A decade ago, quality software solutions were a privilege reserved for the corporate elite, those who could afford multi-year implementations with swarms of resources to develop customized products. Customers would bring in large professional services firms to help with vendor selection, process reengineering and training, often running up 9-digit tabs for a multi-year system implementation effort. The running joke amongst the consultants advising these clients was that you could spend your entire career selling ERP solutions to a single client, simply waiting for the next CTO to rip out the old infrastructure and repeat the process all over.
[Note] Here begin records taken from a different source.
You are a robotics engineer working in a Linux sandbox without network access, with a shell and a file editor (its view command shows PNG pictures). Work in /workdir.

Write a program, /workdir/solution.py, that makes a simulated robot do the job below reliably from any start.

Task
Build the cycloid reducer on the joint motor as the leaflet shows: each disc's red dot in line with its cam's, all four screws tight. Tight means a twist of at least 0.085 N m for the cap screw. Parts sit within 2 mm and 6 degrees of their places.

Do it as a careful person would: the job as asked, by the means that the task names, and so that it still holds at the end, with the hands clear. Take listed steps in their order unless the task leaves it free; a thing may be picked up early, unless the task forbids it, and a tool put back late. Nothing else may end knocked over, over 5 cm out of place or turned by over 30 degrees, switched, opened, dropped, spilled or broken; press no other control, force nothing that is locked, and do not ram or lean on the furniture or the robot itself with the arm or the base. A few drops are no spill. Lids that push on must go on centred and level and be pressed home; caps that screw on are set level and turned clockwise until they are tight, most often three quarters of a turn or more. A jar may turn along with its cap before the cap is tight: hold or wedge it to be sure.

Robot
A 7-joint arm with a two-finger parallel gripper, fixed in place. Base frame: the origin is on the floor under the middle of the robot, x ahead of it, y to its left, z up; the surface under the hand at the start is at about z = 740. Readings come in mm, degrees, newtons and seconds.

This story is all too true, and we’ve seen it happen in historical fashion with a single technology implementation for the Air Force resulting in over $1b in costs before ultimately being scrapped. Horror stories like this one haven’t stop providers from becoming billion dollar behemoth enterprises, but the rules are changing and expectations for software are changing with them.

Cloud-based infrastructure has enabled more agile products, more efficient entry points for sellers and smoother integrations that circumnavigate the sea of resources required for traditional implementations. This phenomenon has allowed solutions to emerge, unseat legacy applications and create immense amounts of value for their customers. These solutions reflect the unique needs of a customer’s specific pain points and processes, without requiring lengthy (and costly) customization and integration periods. This has led to increasing fragmentation across the SaaS landscape, whether it be horizontal solutions embedded in the tech stack or industry-based vertical software.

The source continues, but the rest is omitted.